Ethics Researcher to Address Organ Donation and Transplantation Controversies

Top Quote What are ethics and how do they impact organ donation and transplantation? How young is too young to be a living donor? What's wrong with "transplant tourism"? Michael Campbell will answer these questions and more. End Quote
  • (1888PressRelease) March 04, 2014 - In Canada, there is a greater need for organs and tissue than what is currently available for transplantation, according to the Trillium Gift of Life Network Website. Possible reasons for this will be discussed on March 16 in Classroom B of the Juravinski Innovation Tower at St. Joseph's Healthcare Hamilton, 50 Charlton Ave. East.

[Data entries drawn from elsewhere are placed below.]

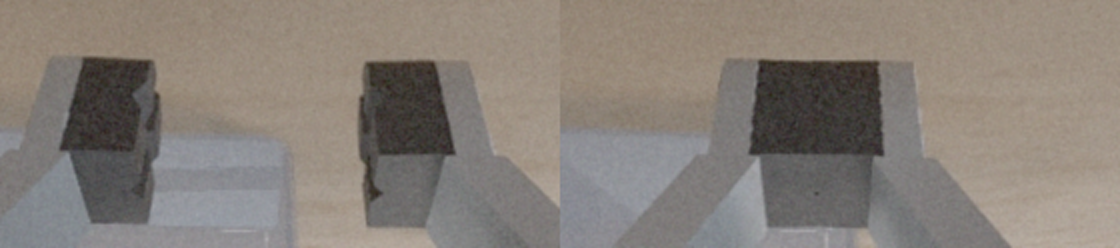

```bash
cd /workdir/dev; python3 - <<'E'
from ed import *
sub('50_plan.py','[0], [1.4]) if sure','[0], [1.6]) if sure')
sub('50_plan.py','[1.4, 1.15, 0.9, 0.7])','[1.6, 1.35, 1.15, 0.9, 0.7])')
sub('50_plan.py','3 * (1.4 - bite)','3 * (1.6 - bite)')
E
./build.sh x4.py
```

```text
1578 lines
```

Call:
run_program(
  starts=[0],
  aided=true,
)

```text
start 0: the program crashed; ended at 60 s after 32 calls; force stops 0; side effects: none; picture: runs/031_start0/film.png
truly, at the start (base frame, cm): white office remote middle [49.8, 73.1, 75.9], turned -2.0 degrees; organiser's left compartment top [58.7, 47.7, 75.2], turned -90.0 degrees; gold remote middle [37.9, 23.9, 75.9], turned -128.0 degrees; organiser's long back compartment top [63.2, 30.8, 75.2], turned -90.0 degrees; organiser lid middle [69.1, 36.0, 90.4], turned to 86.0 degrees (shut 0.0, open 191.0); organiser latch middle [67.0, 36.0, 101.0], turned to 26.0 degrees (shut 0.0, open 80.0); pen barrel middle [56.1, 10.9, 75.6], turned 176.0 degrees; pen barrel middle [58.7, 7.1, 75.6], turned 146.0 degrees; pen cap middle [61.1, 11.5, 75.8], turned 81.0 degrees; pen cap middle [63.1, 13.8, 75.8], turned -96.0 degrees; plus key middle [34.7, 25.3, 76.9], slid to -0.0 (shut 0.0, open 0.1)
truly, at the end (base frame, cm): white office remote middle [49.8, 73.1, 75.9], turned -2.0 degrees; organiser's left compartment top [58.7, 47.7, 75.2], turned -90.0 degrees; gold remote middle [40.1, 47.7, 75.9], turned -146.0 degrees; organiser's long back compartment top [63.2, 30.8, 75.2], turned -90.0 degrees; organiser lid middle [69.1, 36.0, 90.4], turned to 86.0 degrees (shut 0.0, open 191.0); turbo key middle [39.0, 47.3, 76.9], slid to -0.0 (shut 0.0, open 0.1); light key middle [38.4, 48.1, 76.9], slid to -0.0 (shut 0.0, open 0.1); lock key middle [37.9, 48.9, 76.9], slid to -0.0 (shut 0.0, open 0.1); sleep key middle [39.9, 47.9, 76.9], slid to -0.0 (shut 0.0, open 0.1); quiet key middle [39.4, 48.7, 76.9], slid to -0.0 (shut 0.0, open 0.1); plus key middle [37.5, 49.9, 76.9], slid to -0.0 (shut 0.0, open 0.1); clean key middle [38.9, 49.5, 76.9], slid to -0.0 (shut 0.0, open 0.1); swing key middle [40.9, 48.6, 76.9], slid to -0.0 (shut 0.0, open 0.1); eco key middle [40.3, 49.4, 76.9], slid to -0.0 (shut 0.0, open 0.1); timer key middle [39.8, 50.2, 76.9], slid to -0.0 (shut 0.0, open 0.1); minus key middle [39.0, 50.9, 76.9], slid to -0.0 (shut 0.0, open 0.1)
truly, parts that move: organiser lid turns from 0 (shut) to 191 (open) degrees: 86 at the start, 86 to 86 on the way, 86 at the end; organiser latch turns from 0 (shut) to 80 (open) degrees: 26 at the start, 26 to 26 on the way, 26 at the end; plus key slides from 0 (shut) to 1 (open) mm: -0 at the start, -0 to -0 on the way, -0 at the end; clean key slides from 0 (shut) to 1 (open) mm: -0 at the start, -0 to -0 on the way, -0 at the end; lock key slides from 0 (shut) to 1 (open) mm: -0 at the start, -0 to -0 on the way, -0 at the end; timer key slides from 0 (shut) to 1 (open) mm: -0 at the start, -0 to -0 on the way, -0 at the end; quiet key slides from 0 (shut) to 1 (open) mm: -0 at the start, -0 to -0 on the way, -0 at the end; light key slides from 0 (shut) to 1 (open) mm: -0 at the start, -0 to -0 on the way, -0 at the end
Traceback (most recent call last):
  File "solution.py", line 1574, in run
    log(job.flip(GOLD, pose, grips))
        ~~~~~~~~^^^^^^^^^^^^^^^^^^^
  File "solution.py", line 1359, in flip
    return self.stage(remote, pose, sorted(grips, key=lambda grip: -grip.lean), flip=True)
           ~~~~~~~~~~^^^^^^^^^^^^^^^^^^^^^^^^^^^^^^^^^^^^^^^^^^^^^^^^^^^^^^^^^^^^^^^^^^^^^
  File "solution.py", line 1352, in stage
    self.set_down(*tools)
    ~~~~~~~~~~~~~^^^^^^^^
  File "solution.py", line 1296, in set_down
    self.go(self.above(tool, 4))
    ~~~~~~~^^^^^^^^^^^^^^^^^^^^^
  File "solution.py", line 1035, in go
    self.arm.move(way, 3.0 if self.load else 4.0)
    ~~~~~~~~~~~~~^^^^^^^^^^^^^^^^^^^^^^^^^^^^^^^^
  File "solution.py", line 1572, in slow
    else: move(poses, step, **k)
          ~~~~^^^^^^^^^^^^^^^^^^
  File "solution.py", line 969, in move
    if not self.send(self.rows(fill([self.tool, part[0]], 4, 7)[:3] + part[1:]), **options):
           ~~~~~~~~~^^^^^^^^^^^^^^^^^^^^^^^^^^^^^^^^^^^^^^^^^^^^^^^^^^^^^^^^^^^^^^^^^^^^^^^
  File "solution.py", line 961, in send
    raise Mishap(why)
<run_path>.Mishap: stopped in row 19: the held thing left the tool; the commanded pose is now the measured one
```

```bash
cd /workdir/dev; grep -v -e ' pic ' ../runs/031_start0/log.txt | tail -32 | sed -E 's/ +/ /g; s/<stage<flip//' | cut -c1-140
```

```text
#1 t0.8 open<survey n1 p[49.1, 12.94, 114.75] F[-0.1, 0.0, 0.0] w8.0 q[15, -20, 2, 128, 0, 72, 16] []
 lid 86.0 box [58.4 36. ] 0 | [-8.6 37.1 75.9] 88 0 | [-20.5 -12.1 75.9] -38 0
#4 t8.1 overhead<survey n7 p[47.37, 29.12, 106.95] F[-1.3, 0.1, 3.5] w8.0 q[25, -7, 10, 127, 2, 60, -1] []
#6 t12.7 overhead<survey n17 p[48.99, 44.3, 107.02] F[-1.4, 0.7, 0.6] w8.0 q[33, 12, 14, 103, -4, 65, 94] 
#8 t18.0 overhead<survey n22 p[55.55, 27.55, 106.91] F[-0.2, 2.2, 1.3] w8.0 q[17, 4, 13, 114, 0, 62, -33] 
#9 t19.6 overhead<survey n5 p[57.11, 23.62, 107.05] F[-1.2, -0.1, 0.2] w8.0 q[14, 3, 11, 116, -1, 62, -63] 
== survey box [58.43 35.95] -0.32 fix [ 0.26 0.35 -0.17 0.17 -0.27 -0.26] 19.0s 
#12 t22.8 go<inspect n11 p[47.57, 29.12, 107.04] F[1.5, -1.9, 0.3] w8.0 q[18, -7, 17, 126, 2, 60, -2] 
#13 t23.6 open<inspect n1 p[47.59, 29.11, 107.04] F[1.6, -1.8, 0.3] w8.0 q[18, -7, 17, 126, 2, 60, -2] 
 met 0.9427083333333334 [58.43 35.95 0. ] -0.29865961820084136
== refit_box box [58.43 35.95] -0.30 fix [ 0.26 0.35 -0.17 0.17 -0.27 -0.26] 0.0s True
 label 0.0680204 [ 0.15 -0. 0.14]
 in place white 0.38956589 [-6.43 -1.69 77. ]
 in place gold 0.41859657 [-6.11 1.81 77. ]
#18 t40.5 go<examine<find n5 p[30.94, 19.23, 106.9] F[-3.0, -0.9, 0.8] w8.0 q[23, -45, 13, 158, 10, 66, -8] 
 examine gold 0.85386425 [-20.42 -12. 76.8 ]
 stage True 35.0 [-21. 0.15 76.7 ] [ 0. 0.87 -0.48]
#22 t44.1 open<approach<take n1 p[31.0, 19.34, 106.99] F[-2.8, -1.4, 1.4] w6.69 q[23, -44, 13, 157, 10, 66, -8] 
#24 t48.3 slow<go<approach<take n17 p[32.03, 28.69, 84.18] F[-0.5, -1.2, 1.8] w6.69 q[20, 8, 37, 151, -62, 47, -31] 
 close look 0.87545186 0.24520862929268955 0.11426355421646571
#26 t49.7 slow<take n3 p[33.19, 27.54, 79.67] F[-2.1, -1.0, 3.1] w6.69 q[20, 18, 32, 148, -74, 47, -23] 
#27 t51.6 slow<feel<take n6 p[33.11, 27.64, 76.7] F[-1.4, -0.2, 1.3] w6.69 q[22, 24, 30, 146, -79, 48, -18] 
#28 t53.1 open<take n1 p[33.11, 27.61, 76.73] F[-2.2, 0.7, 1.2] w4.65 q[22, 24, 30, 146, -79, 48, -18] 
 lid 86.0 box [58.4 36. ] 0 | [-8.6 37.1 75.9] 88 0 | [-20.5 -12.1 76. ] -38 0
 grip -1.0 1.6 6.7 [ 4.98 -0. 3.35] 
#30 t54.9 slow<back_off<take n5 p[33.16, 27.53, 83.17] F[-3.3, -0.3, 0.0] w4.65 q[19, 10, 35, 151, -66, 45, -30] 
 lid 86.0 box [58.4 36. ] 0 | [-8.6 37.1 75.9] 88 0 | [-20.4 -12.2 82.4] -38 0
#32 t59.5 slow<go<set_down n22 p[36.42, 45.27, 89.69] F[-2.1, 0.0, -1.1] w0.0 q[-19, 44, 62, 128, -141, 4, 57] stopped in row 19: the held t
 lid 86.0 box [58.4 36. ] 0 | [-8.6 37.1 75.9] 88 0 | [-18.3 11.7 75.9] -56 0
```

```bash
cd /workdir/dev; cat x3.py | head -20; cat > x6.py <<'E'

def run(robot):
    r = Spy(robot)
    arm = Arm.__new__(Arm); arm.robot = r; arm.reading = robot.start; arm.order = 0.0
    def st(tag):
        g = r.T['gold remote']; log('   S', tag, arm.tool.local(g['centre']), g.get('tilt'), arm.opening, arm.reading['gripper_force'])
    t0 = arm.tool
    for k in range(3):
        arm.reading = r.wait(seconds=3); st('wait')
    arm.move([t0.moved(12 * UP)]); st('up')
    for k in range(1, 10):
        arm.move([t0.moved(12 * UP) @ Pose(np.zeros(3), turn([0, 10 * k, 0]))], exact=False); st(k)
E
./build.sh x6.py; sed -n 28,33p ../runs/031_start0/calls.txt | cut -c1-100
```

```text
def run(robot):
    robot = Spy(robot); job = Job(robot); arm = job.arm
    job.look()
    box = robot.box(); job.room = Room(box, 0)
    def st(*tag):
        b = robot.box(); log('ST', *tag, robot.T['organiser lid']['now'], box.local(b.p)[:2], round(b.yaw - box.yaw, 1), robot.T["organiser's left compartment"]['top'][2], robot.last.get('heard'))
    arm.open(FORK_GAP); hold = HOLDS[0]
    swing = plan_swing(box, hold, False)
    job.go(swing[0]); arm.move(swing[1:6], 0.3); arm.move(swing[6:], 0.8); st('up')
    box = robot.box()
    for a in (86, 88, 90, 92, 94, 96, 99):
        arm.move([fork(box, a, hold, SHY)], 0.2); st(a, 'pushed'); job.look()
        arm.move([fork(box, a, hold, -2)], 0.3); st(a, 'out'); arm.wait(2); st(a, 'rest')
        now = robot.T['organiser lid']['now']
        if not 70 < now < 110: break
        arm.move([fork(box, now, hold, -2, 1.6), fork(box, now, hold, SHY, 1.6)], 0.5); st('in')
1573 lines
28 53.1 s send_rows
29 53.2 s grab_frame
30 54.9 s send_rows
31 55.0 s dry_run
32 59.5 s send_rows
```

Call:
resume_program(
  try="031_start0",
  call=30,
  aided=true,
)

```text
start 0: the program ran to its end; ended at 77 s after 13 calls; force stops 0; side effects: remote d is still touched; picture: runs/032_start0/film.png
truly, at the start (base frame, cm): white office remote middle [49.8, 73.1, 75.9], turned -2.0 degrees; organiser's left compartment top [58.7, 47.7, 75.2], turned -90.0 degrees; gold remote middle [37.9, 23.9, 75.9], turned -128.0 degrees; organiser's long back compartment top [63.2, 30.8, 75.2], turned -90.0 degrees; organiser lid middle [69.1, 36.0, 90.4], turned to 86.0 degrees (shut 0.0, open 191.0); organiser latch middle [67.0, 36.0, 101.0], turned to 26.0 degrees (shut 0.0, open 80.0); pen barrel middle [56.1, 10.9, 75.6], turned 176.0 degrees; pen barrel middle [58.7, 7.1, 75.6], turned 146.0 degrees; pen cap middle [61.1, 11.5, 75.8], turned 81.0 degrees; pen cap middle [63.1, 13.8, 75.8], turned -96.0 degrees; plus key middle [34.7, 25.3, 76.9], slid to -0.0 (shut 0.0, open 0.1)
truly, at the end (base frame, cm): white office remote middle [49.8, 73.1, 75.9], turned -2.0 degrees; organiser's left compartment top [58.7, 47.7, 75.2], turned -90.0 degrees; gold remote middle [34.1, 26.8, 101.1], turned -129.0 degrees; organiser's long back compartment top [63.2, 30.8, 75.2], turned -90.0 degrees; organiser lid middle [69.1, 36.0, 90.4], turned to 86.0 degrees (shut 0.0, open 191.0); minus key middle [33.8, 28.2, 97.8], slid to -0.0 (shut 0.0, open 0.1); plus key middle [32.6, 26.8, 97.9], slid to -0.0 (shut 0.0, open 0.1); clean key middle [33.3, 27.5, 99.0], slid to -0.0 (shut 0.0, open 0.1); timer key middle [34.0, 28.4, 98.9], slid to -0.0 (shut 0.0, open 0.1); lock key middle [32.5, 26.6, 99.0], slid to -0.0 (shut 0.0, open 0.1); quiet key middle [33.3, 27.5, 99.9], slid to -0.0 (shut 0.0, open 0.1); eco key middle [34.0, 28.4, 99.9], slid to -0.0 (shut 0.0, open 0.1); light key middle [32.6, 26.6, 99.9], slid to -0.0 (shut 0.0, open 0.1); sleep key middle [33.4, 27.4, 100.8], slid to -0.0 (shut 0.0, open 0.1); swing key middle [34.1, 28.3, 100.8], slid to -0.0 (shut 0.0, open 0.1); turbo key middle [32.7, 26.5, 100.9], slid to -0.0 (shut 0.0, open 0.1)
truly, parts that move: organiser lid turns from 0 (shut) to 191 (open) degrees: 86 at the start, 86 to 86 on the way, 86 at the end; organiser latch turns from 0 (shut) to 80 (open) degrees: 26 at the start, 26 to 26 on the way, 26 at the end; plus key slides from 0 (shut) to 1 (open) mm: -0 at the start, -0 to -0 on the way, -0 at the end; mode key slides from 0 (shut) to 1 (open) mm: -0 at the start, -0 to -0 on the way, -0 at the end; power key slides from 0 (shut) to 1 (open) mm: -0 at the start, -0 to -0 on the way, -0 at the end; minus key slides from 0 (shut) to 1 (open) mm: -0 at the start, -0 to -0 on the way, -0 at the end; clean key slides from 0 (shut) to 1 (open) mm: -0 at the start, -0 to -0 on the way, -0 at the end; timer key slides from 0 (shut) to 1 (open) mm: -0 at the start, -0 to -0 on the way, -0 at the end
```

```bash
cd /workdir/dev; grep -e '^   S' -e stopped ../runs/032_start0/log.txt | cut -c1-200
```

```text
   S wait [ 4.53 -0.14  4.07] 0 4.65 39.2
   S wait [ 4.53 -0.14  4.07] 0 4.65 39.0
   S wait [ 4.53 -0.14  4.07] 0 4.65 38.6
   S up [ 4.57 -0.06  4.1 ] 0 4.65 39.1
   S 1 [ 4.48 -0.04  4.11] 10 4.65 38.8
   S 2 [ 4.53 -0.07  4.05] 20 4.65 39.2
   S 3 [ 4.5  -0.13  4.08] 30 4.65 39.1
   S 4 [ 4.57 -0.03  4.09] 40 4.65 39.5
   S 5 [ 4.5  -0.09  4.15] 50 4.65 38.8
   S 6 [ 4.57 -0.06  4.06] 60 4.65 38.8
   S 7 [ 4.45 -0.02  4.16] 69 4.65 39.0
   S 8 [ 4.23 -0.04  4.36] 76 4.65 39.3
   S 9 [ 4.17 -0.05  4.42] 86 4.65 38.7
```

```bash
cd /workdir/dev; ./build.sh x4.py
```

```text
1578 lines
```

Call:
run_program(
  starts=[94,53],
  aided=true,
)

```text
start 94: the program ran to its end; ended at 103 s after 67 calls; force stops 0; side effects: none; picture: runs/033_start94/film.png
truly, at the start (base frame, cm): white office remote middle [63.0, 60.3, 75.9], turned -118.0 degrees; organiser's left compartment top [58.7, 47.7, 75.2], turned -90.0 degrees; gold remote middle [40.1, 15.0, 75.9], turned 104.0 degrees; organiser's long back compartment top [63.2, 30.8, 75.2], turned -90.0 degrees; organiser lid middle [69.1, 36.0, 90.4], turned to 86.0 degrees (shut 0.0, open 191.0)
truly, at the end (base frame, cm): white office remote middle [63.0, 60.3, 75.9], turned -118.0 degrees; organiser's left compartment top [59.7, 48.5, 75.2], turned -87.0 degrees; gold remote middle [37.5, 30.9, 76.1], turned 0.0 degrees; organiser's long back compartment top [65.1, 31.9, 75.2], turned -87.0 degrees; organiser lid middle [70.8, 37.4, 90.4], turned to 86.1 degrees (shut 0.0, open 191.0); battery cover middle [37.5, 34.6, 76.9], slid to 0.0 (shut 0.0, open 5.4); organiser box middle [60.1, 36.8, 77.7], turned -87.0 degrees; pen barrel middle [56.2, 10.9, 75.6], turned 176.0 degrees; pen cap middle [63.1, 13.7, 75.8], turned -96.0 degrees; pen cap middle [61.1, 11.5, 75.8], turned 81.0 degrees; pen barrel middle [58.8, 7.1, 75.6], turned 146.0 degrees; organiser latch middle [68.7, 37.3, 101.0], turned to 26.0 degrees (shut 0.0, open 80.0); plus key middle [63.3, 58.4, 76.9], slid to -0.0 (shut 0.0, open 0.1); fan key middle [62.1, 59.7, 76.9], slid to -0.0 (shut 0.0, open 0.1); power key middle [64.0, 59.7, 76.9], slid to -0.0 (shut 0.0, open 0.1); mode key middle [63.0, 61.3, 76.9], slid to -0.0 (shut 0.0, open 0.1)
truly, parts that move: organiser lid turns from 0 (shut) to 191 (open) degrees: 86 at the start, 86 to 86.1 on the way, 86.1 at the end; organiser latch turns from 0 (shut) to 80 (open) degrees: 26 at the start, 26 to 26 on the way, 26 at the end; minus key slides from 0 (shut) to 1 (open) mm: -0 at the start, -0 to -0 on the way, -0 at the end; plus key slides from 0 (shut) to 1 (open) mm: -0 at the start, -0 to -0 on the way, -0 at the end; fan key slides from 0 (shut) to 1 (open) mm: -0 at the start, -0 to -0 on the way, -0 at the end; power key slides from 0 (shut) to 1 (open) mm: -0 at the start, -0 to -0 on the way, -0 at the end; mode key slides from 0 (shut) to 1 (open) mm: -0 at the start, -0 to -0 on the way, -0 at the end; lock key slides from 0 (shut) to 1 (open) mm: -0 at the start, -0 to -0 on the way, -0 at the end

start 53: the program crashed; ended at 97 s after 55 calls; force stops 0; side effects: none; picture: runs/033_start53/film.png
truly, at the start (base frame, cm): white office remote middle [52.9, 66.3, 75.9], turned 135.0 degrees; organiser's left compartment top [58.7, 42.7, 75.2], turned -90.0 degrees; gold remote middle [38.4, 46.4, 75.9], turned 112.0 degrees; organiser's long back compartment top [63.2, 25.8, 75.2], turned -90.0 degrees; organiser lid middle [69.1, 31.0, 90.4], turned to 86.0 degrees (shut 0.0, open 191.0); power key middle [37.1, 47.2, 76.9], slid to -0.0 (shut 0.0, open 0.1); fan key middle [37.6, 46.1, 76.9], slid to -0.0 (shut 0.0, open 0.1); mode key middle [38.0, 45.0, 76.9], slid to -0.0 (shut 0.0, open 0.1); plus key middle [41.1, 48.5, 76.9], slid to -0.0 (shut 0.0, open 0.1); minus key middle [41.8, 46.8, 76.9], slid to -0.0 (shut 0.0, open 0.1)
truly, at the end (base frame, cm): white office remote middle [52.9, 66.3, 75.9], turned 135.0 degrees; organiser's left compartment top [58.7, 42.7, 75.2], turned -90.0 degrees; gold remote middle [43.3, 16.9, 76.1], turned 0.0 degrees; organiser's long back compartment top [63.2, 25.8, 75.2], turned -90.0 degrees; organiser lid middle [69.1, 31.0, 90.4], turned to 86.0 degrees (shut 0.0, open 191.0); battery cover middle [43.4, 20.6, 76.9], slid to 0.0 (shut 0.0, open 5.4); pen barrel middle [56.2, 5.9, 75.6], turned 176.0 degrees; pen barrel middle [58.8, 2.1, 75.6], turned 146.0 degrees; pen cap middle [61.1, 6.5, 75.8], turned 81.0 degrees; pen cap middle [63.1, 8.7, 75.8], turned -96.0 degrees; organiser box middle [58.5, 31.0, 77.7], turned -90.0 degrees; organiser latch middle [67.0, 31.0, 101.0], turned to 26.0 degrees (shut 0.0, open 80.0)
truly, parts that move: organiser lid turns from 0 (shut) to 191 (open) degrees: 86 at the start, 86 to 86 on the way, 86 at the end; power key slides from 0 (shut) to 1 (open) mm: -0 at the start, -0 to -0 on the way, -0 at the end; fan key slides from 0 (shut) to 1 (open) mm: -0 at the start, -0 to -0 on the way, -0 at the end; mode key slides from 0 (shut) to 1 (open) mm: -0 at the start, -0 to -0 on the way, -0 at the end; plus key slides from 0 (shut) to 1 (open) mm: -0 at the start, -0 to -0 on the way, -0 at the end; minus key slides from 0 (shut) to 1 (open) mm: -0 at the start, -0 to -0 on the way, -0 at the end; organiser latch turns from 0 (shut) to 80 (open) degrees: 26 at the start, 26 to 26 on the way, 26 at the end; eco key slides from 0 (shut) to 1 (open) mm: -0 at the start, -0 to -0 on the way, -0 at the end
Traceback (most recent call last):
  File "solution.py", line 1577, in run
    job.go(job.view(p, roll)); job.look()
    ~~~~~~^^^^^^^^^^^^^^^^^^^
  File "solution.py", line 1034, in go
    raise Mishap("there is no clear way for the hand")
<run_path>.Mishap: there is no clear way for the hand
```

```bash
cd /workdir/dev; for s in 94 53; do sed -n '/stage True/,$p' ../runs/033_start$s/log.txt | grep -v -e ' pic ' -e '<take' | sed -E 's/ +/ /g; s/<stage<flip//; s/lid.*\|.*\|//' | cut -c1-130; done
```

    Hosted by the Hamilton Chapter of the Polycystic Kidney Disease (PKD) Foundation of Canada, Ethics Researcher Michael Campbell will give a presentation starting at 2pm. He will answer questions about the ethical considerations involved in organ donation and transplantation.

    - Should Ontario adopt a Presumed Consent (Opt-out) model to increase kidney donation?
    - Should we support public solicitation for kidneys (e.g. matching websites and advertisements)?
    - How should kidneys from deceased donors and anonymous living donors be allocated? How can we balance fairness to everyone on the wait list while maximizing benefits to individual recipients?
    - Should Ontarians be allowed to buy and sell kidneys?
    - Is it right to travel to another country to receive a transplant sooner?

    "When you or a loved one is waiting for a kidney transplant, understanding the ethical policies and procedures of a particular medical institution can be overwhelming," says Jeff Robertson, Executive Director of the PKD Foundation of Canada (PKDFOC).

    "Through Mr. Campbell's experience as a Sr. Fellow at University Health Network, he will provide those in attendance with a better understanding of why certain policies are in place, why some are not and what can be done to improve the system as a whole."

    Michael Campbell MHSc, BA joined the PKDFOC's Board of Directors in January 2012. He has worked in the University Health Network Bioethics Program as a Senior Fellow in Organ Donation and Transplantation Ethics. He completed a Masters of Health Science degree and a Bioethics Fellowship at the University of Toronto Joint Centre for Bioethics. His research interests included ethical issues in the selection of living organ donors and the allocation of organs from anonymous living donors.

    This presentation is part of a series of two-hour informational support meetings hosted by the Hamilton Chapter of the PKD Foundation of Canada. They are open to the public, free of charge. Registration is not required. The venue is wheelchair accessible. Local street parking (free) and hospital parking (payment required) is available. For details, call toll free 1-877-410-1741.

    The PKDFOC, founded in 1993, is the only national organization solely dedicated to fighting PKD through research, education, advocacy, patient support and public awareness. Our goal is to advance the discovery and delivery of treatments and a cure for PKD.

    PKD is a genetic disorder in which clusters of cysts, noncancerous sacs containing water-like fluid, primarily develop within the kidneys. The disease also can cause cysts to develop in the liver and other organs. High blood pressure and kidney failure are common problems for people with PKD. More information is available on the PKDFOC website.